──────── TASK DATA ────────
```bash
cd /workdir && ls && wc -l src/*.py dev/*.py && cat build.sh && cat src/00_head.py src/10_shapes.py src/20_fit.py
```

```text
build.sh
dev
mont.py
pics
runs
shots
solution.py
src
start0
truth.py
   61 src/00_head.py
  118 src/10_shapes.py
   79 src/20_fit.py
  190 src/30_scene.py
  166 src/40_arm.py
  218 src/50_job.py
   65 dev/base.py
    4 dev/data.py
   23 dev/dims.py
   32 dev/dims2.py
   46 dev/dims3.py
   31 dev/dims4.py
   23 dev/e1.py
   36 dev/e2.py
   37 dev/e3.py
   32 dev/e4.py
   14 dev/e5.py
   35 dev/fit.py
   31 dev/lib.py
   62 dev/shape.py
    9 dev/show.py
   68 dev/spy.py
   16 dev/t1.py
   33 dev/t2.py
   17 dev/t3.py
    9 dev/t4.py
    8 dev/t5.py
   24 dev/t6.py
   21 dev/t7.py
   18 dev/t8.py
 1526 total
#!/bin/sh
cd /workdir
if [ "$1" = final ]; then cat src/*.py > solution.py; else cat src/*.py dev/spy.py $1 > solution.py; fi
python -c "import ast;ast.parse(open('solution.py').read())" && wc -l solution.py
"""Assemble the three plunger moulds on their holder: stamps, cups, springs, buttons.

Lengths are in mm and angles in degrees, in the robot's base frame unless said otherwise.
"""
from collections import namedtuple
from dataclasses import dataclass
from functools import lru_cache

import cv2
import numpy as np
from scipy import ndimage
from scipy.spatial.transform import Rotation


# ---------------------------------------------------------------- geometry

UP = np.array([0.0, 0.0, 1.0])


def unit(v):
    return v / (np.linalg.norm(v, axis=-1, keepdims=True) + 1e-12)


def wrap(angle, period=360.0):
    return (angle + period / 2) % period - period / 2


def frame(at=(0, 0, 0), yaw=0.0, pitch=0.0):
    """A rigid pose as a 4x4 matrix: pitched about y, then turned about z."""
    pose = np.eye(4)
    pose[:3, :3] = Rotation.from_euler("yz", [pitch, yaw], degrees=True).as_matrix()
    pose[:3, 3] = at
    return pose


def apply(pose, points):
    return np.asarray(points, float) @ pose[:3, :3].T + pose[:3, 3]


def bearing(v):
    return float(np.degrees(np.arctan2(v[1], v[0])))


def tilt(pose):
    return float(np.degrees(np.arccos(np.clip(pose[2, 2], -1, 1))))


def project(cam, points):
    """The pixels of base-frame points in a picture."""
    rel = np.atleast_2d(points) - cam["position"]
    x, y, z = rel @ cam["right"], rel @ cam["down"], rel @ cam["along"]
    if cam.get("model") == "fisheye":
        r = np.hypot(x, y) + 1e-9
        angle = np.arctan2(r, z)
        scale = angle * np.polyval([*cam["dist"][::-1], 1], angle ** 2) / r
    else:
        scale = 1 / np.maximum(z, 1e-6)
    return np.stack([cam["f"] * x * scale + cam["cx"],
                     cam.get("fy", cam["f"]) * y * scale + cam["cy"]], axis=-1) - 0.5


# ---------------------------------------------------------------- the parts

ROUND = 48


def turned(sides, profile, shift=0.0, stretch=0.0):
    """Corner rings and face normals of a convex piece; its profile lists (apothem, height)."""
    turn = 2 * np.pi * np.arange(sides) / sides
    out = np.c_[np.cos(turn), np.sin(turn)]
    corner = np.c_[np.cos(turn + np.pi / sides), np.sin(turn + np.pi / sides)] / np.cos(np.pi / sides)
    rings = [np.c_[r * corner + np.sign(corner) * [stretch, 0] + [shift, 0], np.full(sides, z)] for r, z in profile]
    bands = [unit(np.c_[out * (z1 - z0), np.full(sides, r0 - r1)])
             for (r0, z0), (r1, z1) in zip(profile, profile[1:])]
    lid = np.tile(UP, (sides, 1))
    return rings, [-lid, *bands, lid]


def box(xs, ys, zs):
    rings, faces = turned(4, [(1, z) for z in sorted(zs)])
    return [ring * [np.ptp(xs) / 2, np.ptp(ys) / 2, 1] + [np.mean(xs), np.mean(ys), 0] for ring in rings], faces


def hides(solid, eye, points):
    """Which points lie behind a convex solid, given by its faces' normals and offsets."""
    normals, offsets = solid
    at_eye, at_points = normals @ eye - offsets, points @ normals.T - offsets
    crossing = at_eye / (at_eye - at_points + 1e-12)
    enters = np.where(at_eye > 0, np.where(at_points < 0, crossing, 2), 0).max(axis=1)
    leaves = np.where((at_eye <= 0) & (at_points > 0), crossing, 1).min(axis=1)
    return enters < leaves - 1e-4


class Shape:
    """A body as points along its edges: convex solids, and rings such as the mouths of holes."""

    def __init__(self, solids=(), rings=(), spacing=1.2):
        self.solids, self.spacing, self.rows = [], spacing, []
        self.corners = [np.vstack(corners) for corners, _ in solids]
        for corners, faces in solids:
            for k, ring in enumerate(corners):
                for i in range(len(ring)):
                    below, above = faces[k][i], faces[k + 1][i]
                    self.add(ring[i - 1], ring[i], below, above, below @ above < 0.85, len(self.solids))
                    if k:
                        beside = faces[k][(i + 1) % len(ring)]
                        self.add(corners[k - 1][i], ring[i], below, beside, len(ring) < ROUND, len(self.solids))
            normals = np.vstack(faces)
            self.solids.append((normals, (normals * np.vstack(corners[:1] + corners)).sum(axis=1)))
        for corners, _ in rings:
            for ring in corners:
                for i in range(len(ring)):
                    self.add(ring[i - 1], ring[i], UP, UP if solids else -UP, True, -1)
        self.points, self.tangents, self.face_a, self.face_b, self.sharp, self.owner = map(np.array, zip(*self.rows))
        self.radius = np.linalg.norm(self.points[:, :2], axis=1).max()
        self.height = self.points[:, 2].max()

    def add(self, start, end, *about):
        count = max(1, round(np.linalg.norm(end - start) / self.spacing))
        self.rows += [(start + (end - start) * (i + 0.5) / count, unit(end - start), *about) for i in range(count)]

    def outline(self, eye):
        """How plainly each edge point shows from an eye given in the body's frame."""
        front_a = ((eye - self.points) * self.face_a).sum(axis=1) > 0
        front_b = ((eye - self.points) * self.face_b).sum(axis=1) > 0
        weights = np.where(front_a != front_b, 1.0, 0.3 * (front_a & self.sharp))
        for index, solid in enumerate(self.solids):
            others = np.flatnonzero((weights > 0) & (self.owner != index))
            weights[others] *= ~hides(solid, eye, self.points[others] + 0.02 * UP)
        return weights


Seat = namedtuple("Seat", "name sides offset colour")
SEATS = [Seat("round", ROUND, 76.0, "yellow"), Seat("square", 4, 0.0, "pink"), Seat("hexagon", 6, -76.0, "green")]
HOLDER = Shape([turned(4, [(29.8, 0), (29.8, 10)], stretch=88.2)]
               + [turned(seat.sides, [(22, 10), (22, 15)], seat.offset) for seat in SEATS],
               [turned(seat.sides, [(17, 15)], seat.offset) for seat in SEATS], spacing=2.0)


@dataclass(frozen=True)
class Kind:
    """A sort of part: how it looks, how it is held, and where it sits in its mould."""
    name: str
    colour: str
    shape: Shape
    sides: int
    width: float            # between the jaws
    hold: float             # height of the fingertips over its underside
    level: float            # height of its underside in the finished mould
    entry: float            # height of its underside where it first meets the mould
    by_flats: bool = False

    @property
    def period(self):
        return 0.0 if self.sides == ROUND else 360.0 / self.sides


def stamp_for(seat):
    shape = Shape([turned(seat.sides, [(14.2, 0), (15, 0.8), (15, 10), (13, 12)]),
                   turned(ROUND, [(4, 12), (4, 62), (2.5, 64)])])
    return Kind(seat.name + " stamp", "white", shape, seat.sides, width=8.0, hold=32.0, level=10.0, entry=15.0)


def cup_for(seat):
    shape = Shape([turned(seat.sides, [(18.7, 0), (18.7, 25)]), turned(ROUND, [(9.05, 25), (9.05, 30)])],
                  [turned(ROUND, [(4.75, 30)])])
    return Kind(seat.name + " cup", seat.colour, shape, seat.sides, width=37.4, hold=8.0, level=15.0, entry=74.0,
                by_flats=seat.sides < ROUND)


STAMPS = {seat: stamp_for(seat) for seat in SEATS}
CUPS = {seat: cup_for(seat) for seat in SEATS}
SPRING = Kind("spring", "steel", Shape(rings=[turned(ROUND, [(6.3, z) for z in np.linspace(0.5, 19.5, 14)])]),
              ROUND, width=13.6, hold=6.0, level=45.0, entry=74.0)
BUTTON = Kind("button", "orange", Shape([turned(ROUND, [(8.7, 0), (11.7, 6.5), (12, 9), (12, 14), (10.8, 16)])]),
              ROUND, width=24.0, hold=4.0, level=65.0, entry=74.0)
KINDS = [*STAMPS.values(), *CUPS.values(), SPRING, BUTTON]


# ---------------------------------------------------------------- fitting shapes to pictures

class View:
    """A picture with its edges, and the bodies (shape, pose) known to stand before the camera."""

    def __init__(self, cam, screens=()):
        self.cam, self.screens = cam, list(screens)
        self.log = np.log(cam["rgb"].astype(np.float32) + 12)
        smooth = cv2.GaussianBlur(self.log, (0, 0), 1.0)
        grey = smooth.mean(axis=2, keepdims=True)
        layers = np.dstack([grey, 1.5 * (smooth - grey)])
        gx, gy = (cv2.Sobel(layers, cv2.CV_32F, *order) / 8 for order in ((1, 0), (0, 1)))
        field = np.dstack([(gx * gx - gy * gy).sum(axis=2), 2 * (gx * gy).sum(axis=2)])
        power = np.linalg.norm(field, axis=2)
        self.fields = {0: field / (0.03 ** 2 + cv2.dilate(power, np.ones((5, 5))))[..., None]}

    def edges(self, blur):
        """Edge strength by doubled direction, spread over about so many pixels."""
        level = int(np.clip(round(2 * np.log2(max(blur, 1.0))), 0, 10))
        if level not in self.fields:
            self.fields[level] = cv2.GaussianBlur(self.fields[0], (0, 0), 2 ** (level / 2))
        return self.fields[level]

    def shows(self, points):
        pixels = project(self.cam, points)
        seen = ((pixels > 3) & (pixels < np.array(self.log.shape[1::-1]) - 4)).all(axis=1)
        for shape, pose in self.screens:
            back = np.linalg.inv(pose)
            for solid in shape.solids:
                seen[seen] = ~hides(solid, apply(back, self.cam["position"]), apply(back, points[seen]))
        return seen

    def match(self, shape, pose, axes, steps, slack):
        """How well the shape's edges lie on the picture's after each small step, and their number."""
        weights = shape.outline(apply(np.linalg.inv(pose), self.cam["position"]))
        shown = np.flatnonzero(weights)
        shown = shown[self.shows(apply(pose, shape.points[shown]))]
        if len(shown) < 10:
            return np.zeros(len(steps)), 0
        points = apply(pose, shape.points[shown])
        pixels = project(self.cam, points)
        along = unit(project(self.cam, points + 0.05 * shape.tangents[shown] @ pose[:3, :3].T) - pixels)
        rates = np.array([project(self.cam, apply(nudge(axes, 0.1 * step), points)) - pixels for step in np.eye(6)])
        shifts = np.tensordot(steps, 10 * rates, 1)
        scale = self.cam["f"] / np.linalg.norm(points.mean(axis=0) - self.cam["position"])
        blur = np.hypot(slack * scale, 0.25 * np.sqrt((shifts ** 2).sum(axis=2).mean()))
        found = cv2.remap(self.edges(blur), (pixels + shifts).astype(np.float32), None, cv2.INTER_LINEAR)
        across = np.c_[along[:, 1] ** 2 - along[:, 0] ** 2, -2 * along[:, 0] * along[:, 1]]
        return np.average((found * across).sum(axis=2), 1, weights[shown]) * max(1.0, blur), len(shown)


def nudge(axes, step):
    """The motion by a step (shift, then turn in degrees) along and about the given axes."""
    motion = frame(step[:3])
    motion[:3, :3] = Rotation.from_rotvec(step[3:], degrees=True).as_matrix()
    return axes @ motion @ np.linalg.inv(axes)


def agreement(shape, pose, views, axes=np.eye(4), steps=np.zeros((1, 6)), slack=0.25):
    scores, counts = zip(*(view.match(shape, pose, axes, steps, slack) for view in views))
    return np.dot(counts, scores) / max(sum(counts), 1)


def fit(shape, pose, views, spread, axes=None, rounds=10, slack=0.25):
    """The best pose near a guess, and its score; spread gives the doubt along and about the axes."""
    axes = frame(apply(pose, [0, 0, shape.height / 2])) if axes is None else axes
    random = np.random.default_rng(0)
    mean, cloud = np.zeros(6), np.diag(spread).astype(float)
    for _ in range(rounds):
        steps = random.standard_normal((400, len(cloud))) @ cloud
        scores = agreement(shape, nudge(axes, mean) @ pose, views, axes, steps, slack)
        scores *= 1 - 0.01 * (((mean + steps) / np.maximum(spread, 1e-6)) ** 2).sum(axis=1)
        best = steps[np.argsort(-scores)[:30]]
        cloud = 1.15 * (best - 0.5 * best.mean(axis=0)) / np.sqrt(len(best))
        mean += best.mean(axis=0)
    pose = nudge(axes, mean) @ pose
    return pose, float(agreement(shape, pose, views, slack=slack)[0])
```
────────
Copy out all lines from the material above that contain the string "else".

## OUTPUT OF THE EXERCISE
if [ "$1" = final ]; then cat src/*.py > solution.py; else cat src/*.py dev/spy.py $1 > solution.py; fi
    else:
                    self.add(ring[i - 1], ring[i], UP, UP if solids else -UP, True, -1)
        return 0.0 if self.sides == ROUND else 360.0 / self.sides
    axes = frame(apply(pose, [0, 0, shape.height / 2])) if axes is None else axes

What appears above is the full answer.